We have been married for 7 years, and haven't had sex for the last 3... and I can not get out of this... I have tried but I can't. I feel sometimes that what he says is true and I am worthless. Please guys, help me out...

Hhmmmm . . . Mona is correct, he is beating you down . . . and beating you up . . .

THERE IS NEVER AN EXCUSE FOR PHYSICAL VIOLENCE - EVER!!

Frequently this sort of behaviour is founded within him and his personal history . . . but that is no excuse for it . . . I have very firm personal opinions about violence of any sort . . .

WHEN THE VIOLENCE STARTS, THE RELATIONSHIP STOPS

and the time to make some very hard decisions has arrived . . .

Every relationship builds up what is called "emotional capital", that accummulation of feelings between individuals that we sometimes call "love" becomes an issue . . . I may not have much, but can I survive without any?? The answer is very definitely "YES!!"

As this thread shows, there will be times when the going gets tough . . . but you have survived worse, and as YOU build YOUR life the way YOU want it, then YOU will understand the wisdom of YOUR decisions. You will find reserves of strength that you never even knew were there. You will become emotionally stronger during any time that you spend alone. You will find yourself making achievements for yourself that you never dreamed were possible.

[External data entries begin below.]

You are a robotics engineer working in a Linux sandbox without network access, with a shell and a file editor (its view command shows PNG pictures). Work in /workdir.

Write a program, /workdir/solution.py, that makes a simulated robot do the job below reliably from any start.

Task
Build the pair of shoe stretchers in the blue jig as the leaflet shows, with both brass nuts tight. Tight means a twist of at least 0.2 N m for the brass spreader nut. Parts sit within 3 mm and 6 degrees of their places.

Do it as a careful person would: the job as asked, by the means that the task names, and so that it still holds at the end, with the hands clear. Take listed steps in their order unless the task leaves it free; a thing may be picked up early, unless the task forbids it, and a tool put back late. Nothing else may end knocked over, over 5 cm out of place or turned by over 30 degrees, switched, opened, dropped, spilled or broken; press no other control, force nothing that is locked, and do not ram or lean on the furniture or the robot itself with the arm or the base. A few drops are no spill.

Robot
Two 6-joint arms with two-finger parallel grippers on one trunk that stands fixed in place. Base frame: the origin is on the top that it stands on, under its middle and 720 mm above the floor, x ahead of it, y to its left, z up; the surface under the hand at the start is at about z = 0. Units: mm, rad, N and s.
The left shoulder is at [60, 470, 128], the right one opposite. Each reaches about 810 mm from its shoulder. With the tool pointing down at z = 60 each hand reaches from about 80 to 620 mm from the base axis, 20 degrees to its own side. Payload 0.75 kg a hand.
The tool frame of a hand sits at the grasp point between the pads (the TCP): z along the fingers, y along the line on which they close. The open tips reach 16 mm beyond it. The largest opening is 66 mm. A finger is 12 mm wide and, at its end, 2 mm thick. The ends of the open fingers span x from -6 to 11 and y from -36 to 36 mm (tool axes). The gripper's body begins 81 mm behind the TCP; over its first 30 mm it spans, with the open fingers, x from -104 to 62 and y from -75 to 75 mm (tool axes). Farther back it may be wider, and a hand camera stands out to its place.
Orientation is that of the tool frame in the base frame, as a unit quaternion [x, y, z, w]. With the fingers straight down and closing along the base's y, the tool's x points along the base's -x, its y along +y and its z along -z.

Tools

Frequently counselling either from a good friend or professionally, will help with the tough times, but rushing back into a "new" relationship without going through the evaluation of the previous relationship, will just about guarantee a repetition of the previous abusive relationship . . . because YOUR thinking and YOUR standards will not have changed!! We have to learn to expect and demand better behaviour from others . . .

We learn our behaviours from our family structure and surrounding society. If you have an abusive family it is likely that you will accept abuse as the social norm . . . remember, we get the behaviour from other people that we are prepared to accept . . . so why accept abuse . . . decide you want something better and DO NOT ACCEPT ABUSIVE BEHAVIOUR from the people around you . . . even to the extent of breaking off the friendship or moving to another location . . .

SPEAK OUT AGAINST ABUSE . . . LOUDLY, so that everybody can hear . . . abusive people are generally bullies with deep emotional problems of their own that they transpose onto others at every available opportunity to make themselves feel better (for a short time).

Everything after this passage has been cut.